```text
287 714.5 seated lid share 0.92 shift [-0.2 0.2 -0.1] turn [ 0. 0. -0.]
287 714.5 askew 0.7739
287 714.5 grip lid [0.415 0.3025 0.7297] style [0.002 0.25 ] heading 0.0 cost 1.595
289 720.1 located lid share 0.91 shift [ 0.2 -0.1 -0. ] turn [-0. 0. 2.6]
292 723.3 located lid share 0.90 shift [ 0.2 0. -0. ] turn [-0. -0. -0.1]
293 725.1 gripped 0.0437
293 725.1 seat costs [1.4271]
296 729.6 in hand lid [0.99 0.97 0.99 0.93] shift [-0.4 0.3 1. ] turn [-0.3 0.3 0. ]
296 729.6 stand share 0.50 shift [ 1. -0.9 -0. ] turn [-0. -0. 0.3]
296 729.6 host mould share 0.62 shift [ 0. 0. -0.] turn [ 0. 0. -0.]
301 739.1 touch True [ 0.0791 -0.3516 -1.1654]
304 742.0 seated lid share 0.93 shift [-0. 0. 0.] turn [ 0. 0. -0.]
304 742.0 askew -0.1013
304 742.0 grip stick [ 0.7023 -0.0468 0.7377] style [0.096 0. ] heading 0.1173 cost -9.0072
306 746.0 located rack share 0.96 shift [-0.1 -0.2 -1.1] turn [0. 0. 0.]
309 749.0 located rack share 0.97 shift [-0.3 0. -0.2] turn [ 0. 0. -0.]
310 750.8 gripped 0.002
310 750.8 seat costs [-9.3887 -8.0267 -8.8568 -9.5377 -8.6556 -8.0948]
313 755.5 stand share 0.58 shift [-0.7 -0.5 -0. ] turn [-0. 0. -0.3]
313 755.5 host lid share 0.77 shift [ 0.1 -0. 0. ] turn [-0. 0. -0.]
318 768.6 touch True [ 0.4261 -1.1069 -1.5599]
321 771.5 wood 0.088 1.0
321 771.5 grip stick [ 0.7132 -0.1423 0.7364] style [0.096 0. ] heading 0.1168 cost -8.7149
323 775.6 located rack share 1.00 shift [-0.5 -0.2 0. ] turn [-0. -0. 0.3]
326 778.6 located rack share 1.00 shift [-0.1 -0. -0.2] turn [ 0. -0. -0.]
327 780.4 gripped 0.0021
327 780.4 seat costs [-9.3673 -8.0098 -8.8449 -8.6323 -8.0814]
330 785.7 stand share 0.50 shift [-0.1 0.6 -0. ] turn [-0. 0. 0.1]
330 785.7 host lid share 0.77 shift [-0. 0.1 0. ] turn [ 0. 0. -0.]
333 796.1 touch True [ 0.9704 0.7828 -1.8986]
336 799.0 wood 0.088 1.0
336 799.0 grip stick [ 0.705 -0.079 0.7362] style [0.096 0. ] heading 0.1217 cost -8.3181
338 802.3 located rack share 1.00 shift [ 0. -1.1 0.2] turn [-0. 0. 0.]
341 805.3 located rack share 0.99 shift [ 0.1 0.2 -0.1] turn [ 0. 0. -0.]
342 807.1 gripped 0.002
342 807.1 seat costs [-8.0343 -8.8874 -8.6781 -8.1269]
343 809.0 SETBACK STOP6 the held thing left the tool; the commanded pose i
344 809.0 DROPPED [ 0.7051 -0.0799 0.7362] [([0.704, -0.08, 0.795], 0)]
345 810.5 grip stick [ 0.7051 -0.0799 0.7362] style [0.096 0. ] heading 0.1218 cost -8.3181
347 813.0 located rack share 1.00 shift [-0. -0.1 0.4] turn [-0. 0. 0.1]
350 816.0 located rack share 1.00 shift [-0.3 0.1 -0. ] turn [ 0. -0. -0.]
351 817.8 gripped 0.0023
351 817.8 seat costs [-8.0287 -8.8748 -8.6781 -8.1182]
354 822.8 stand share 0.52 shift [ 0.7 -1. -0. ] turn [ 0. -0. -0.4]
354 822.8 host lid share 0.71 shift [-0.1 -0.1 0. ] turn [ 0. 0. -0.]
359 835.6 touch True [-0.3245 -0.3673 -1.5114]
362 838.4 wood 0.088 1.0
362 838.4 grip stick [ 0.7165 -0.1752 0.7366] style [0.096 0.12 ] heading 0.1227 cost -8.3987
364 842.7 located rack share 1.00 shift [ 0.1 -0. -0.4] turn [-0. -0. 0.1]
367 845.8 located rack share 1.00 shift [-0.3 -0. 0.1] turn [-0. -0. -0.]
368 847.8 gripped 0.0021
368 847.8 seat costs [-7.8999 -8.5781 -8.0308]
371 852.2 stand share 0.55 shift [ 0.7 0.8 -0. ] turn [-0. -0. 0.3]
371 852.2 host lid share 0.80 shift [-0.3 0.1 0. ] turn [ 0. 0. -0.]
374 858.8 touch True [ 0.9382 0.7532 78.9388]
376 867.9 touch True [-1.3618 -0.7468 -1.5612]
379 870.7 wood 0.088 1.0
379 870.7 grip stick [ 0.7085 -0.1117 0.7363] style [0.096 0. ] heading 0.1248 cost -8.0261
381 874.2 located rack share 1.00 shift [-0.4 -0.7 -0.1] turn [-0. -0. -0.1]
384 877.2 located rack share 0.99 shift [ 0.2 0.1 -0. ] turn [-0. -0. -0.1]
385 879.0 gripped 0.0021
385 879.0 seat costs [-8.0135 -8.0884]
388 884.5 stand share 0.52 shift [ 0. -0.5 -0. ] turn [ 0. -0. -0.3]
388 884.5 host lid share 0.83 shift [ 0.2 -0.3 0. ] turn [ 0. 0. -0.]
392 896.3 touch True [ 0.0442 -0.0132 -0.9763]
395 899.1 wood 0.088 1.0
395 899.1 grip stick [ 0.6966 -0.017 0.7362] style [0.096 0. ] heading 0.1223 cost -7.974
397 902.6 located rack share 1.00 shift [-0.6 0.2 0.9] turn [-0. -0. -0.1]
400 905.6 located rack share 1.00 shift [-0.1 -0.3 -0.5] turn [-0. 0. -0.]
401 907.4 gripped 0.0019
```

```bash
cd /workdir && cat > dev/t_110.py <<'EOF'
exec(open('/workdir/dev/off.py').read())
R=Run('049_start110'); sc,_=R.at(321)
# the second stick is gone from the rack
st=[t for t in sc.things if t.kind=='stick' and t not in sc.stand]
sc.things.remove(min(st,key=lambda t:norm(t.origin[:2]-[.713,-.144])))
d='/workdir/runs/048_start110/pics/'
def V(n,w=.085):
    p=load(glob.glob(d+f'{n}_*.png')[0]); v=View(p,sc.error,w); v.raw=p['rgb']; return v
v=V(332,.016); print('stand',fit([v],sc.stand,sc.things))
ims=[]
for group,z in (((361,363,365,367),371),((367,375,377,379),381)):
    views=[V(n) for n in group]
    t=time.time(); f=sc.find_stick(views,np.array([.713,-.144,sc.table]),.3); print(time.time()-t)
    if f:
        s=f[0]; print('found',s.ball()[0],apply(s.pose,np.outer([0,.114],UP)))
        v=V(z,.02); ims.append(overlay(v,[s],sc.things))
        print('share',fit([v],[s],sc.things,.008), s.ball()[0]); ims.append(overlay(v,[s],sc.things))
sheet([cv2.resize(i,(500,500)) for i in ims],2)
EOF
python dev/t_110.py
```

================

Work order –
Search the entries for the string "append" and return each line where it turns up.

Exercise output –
        v=V(z,.02); ims.append(overlay(v,[s],sc.things))
        print('share',fit([v],[s],sc.things,.008), s.ball()[0]); ims.append(overlay(v,[s],sc.things))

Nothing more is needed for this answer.